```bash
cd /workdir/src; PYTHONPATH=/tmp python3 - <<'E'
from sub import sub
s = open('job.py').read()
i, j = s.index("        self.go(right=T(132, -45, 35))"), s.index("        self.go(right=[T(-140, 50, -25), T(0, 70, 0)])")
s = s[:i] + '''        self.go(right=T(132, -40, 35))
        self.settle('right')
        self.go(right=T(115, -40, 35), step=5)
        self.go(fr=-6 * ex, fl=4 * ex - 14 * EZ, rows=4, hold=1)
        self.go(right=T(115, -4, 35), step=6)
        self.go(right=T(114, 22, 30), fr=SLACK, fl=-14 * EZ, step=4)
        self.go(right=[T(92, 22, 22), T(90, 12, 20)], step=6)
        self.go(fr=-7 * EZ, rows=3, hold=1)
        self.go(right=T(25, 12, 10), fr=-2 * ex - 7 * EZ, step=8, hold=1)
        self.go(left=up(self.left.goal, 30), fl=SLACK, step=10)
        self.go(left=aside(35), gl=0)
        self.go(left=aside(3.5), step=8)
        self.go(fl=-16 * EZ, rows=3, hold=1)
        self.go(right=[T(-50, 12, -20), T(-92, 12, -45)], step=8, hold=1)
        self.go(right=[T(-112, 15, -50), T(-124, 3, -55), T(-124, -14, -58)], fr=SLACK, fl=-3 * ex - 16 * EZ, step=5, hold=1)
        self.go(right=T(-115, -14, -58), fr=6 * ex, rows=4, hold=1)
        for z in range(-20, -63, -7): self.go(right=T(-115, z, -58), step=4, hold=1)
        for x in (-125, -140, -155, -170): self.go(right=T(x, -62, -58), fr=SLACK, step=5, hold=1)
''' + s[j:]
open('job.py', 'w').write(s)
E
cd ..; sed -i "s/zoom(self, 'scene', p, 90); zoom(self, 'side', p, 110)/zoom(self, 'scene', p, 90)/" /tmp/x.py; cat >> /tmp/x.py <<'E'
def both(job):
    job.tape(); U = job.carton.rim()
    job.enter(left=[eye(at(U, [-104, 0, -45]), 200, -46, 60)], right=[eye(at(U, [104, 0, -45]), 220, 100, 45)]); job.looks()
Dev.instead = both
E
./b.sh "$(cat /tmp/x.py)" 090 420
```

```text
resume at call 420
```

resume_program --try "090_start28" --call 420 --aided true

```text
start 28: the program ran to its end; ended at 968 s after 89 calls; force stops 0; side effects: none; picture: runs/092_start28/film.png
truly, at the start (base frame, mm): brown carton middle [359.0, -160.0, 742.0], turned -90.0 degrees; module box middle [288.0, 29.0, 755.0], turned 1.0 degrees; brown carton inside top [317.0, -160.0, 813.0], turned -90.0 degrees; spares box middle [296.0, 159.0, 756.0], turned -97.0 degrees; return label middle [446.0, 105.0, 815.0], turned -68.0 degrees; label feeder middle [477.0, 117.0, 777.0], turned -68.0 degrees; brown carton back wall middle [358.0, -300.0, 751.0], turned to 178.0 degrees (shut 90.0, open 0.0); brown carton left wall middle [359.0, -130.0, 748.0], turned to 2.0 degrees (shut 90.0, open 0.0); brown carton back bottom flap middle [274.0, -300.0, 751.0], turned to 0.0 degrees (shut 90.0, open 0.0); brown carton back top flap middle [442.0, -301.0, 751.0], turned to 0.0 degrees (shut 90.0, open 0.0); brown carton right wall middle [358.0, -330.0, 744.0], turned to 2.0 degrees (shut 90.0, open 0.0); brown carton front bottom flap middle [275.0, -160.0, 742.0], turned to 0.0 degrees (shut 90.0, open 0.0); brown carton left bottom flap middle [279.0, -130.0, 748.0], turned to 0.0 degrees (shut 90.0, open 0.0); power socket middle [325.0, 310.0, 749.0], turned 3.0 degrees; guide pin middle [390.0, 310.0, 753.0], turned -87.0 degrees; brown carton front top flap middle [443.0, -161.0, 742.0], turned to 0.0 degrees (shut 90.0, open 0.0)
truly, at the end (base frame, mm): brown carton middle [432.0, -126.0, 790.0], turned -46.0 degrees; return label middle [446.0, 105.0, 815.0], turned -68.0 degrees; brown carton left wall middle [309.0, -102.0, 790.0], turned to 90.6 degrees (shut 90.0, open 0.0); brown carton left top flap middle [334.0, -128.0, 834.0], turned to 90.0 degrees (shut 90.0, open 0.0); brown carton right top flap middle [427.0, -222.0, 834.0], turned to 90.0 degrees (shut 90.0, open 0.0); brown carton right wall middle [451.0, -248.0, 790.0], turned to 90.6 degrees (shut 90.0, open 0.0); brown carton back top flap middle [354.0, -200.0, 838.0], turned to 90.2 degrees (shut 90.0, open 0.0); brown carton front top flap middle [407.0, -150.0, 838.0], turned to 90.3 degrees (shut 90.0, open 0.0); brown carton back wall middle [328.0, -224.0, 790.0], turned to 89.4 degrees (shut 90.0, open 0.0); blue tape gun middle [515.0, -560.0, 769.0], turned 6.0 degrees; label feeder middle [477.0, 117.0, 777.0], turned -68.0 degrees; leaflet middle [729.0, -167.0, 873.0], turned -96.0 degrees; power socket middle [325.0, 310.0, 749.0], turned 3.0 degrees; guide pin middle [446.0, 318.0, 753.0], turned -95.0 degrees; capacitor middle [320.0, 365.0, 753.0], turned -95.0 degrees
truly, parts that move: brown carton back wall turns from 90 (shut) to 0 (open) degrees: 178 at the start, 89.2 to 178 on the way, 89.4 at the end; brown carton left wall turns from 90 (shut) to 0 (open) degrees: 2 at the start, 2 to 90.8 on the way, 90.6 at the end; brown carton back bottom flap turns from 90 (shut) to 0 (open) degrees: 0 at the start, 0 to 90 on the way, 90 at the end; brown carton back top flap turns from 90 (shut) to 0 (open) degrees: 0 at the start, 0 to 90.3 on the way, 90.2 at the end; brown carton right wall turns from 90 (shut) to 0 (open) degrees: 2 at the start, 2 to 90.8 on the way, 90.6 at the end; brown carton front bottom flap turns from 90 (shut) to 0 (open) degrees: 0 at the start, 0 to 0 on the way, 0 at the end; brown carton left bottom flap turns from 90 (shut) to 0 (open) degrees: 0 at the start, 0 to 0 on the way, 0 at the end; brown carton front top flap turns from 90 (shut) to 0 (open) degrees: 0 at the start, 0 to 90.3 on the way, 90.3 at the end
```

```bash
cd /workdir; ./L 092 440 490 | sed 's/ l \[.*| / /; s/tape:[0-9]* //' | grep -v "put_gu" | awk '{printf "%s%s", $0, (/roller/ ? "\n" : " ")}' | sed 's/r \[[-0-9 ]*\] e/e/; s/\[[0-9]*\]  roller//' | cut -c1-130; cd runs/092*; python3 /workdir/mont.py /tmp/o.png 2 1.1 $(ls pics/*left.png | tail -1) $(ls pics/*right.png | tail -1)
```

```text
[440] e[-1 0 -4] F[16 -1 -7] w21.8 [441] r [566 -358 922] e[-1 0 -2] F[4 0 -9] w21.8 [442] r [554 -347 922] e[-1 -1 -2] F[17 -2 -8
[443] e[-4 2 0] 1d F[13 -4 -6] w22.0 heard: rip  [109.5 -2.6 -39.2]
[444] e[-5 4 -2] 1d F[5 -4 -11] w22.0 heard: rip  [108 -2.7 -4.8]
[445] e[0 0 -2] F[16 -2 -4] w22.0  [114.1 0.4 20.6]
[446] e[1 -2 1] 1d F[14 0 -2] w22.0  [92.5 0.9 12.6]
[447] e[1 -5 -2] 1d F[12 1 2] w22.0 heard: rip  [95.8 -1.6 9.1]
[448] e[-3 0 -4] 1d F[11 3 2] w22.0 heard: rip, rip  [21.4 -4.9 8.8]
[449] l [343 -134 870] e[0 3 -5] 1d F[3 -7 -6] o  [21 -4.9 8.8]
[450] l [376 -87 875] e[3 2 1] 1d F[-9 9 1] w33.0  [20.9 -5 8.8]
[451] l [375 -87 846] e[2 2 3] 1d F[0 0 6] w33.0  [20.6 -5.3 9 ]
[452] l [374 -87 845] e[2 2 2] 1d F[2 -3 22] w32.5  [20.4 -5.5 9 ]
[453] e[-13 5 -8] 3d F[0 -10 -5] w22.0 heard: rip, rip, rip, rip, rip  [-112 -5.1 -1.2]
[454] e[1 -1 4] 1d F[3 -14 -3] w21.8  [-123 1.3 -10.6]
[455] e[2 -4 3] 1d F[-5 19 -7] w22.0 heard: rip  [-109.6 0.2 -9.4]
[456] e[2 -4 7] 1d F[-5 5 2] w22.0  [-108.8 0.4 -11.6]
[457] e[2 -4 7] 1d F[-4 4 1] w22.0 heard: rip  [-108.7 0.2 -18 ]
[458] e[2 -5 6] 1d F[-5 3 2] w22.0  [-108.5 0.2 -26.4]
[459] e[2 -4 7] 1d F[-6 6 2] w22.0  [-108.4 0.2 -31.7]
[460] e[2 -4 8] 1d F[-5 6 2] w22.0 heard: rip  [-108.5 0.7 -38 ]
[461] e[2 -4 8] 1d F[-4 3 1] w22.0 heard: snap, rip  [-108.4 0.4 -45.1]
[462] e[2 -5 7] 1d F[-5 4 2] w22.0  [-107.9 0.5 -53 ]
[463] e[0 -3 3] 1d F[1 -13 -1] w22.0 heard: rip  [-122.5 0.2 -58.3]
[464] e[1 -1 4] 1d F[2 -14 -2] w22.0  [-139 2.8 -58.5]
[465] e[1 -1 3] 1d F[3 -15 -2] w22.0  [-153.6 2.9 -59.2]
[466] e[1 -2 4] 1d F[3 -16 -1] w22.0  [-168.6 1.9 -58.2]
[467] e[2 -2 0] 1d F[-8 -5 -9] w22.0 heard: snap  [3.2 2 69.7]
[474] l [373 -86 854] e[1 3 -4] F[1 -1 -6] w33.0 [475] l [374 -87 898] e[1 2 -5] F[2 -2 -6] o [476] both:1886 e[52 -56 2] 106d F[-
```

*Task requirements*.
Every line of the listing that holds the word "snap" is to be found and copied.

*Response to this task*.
[461] e[2 -4 8] 1d F[-4 3 1] w22.0 heard: snap, rip  [-108.4 0.4 -45.1]
[467] e[2 -2 0] 1d F[-8 -5 -9] w22.0 heard: snap  [3.2 2 69.7]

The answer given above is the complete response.